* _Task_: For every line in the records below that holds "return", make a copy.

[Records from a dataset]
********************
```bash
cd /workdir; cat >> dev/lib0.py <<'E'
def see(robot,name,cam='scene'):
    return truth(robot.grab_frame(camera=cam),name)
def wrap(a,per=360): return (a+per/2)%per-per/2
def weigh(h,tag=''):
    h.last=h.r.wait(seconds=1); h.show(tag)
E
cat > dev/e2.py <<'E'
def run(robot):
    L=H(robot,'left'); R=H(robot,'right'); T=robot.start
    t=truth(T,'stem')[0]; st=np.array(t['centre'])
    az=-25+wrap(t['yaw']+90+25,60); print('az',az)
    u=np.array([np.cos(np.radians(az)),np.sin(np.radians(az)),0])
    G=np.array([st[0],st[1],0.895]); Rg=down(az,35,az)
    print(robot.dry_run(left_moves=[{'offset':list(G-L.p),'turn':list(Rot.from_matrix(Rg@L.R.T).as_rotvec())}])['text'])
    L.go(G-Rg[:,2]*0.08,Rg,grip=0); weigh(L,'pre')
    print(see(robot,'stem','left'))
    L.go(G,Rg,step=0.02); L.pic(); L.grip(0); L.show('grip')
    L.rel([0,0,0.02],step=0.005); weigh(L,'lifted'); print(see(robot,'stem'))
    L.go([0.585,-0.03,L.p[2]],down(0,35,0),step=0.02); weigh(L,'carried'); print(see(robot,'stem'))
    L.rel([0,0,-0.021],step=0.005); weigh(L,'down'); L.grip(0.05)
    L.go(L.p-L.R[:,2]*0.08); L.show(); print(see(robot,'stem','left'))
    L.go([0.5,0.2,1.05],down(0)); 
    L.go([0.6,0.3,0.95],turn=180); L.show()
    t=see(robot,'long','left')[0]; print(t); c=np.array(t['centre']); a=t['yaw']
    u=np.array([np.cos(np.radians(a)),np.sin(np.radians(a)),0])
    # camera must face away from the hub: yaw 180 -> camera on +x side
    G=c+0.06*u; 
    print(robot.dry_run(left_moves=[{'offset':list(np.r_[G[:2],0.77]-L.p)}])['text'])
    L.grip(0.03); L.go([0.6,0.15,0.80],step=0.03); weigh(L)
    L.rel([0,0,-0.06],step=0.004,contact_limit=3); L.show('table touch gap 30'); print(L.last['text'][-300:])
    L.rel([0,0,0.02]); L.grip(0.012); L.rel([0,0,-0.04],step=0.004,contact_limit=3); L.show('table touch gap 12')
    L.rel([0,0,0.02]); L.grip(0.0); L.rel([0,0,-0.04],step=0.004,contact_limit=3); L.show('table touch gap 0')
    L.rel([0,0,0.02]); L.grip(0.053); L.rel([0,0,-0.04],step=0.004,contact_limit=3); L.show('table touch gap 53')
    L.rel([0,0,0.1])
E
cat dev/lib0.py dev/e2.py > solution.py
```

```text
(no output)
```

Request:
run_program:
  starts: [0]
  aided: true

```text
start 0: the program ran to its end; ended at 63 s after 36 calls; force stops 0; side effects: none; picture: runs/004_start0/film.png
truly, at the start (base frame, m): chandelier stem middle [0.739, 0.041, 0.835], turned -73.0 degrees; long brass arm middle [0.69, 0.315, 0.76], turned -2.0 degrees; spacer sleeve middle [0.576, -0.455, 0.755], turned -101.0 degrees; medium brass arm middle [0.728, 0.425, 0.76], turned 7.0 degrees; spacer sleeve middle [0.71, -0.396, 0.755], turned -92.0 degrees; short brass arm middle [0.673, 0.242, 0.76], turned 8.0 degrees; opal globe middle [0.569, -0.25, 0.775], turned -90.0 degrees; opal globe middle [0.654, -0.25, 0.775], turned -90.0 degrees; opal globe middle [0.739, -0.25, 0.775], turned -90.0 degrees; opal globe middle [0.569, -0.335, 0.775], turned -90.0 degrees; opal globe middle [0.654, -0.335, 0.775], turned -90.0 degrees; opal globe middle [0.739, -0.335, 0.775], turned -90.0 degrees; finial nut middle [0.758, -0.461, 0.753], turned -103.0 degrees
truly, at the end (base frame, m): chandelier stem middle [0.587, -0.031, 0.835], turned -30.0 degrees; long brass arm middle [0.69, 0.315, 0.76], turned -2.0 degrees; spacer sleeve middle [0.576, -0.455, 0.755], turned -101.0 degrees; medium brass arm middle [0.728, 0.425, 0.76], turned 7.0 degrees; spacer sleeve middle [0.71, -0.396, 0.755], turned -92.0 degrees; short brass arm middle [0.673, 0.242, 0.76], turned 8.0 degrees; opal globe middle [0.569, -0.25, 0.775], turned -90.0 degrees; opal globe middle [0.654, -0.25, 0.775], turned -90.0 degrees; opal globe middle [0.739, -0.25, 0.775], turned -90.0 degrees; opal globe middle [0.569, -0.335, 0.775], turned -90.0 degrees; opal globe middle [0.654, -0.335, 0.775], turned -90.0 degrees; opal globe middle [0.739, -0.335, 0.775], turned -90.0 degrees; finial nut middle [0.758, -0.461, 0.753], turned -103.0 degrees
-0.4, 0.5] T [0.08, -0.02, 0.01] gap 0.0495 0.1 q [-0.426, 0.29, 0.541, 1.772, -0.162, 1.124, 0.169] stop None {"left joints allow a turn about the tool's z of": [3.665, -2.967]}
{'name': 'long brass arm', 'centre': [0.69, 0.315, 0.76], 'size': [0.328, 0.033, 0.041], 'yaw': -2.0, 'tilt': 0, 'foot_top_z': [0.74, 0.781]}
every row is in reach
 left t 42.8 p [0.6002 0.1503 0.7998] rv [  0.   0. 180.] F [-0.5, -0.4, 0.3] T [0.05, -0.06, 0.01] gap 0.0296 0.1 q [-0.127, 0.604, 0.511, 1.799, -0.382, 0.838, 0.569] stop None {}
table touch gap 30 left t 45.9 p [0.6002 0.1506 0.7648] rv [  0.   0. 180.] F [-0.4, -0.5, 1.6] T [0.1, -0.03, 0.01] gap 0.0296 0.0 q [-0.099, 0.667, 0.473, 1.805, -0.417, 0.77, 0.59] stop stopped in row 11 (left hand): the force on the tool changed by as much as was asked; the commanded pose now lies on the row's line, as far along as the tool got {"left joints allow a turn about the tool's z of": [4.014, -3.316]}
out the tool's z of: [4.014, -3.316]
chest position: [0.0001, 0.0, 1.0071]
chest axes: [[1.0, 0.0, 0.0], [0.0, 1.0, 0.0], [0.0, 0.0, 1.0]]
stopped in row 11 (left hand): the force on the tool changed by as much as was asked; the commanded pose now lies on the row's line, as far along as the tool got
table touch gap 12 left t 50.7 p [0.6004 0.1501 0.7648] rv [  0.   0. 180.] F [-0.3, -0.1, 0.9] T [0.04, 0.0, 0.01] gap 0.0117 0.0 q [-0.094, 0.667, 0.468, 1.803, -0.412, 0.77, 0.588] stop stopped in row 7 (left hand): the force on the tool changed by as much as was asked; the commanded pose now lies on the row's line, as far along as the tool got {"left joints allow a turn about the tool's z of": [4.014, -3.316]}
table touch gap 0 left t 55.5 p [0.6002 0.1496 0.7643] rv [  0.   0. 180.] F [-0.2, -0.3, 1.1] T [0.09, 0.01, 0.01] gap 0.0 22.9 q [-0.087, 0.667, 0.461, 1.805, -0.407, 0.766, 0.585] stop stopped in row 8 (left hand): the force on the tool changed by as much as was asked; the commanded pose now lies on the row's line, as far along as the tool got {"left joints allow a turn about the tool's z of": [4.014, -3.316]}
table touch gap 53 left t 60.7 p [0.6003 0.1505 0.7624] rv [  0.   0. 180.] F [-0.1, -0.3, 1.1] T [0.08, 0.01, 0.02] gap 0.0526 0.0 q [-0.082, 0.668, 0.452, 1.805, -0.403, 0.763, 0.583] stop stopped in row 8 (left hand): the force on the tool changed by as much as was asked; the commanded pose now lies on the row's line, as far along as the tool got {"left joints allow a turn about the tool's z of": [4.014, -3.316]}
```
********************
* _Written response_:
    return truth(robot.grab_frame(camera=cam),name)
def wrap(a,per=360): return (a+per/2)%per-per/2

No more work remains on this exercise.